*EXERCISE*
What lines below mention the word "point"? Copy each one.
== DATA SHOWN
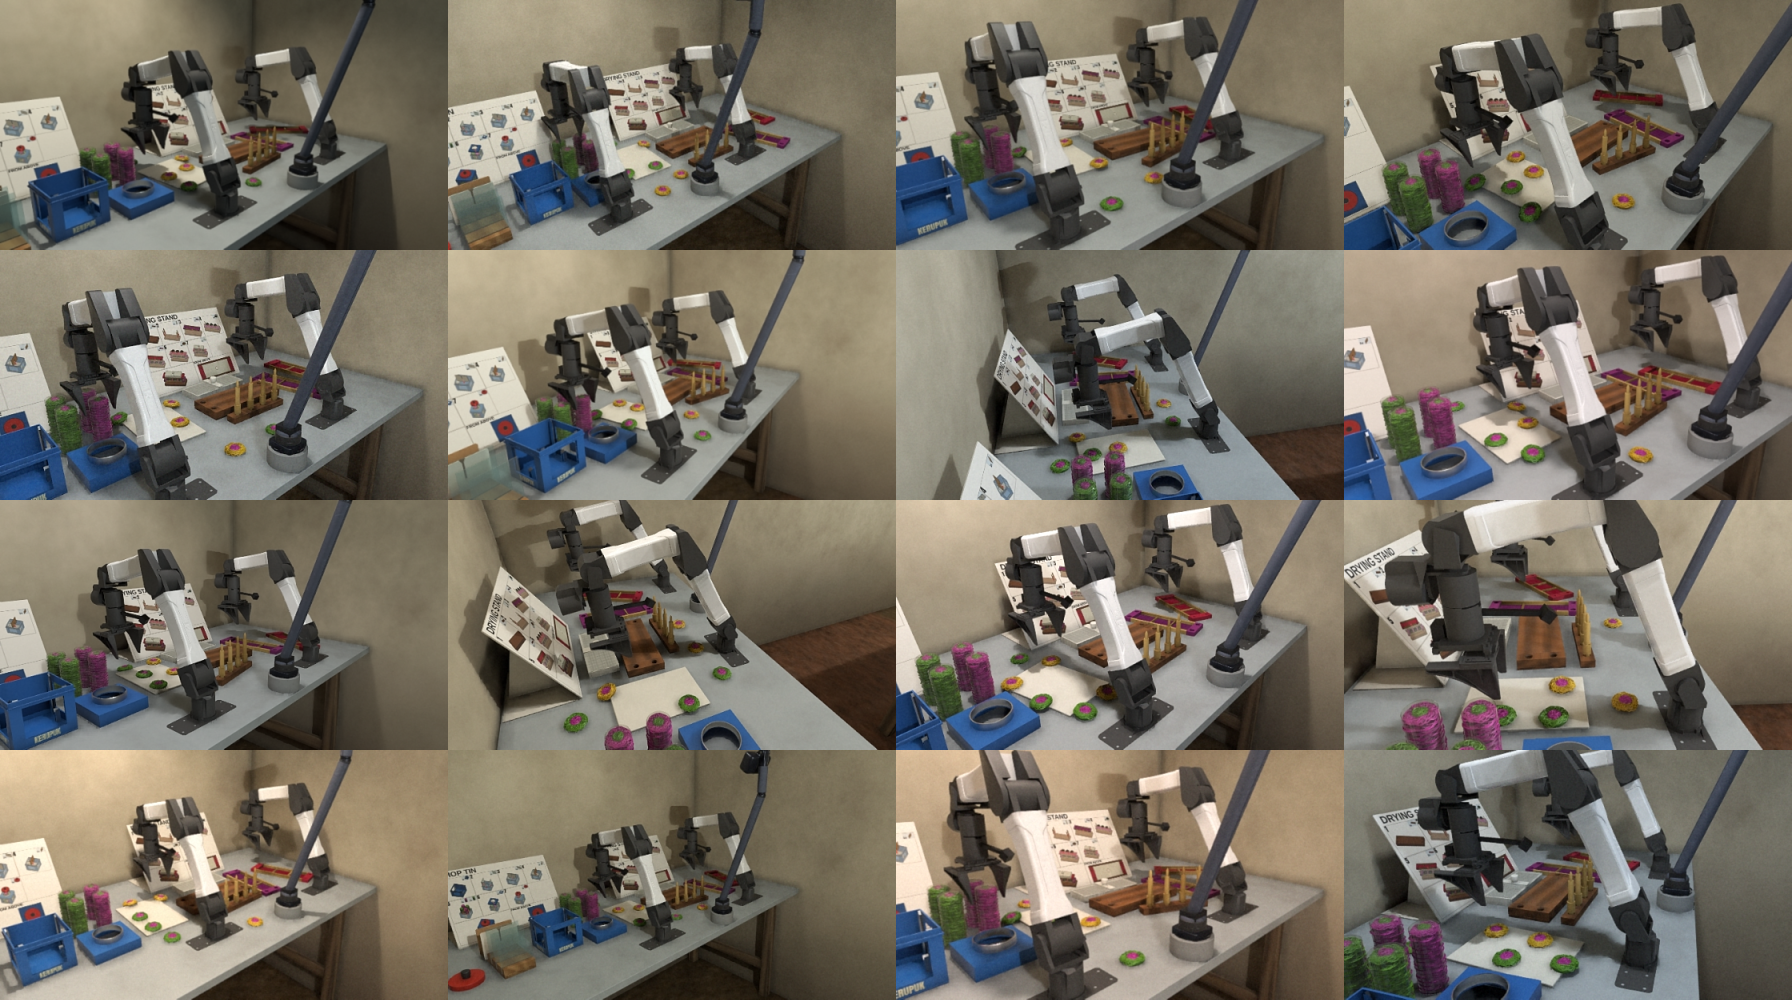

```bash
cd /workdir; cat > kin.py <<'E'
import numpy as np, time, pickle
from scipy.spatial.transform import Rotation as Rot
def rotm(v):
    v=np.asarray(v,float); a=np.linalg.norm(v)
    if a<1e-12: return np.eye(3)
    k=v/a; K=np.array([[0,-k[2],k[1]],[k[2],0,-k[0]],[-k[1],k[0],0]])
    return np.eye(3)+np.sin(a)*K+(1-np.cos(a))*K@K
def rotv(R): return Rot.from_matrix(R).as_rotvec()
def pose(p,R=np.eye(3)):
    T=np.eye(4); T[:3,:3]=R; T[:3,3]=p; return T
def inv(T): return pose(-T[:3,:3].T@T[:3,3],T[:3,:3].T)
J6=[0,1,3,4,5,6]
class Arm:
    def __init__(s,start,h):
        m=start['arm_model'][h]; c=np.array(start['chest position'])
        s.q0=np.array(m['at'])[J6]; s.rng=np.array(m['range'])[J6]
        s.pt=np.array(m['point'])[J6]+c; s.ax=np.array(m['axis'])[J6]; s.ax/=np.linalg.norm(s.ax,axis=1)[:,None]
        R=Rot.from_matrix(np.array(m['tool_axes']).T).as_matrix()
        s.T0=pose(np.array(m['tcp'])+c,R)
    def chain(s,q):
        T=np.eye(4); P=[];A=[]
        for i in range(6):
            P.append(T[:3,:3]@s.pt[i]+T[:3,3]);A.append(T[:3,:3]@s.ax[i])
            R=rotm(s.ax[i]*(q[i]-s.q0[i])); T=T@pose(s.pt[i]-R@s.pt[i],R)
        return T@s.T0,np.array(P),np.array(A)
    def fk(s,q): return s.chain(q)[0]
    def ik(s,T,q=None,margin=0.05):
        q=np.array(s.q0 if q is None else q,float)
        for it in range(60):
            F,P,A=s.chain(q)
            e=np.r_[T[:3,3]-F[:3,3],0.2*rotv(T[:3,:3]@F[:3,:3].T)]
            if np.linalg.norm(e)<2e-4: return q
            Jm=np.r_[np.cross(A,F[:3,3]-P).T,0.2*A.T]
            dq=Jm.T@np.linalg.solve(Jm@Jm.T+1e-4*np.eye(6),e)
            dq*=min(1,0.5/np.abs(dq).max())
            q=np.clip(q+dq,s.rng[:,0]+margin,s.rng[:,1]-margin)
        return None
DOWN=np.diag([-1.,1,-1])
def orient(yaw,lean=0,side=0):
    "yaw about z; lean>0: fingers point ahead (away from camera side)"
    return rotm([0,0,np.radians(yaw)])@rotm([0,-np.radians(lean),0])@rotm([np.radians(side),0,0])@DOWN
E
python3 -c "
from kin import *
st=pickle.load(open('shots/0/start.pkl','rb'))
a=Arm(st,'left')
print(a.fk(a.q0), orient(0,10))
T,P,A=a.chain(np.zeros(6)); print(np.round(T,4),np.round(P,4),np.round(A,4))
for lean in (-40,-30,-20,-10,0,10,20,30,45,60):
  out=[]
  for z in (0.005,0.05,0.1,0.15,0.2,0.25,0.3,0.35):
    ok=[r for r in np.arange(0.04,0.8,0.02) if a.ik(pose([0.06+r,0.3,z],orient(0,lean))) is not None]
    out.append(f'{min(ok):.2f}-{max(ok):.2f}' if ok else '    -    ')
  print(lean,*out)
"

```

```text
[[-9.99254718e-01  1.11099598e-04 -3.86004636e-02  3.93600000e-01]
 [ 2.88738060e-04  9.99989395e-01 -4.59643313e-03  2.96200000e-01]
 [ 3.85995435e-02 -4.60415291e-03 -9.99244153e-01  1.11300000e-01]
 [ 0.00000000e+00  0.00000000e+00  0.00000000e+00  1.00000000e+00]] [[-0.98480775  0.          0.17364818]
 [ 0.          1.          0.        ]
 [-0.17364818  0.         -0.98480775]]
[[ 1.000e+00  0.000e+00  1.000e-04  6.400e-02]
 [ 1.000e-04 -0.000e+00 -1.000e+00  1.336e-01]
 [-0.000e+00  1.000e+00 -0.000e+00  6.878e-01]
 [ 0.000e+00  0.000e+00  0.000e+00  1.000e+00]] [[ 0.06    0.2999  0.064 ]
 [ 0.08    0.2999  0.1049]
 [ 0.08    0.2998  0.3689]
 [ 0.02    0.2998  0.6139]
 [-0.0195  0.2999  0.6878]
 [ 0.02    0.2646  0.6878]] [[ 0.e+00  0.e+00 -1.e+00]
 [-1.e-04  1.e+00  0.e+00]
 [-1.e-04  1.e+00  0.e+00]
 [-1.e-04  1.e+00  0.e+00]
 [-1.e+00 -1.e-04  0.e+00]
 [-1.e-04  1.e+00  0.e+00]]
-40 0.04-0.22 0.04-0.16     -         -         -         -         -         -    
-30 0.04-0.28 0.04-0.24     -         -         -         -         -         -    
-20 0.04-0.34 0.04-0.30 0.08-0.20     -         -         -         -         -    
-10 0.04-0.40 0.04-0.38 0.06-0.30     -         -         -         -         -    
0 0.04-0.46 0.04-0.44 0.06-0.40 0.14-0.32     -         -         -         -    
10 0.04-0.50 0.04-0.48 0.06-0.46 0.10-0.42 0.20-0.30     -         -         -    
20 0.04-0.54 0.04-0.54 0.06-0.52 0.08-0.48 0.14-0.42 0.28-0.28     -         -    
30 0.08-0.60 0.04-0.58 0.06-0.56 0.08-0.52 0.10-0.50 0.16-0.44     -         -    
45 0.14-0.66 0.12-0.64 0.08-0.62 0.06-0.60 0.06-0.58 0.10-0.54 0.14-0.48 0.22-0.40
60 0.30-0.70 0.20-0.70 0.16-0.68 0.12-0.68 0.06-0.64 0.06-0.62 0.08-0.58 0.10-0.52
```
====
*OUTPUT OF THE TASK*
        s.pt=np.array(m['point'])[J6]+c; s.ax=np.array(m['axis'])[J6]; s.ax/=np.linalg.norm(s.ax,axis=1)[:,None]
    "yaw about z; lean>0: fingers point ahead (away from camera side)"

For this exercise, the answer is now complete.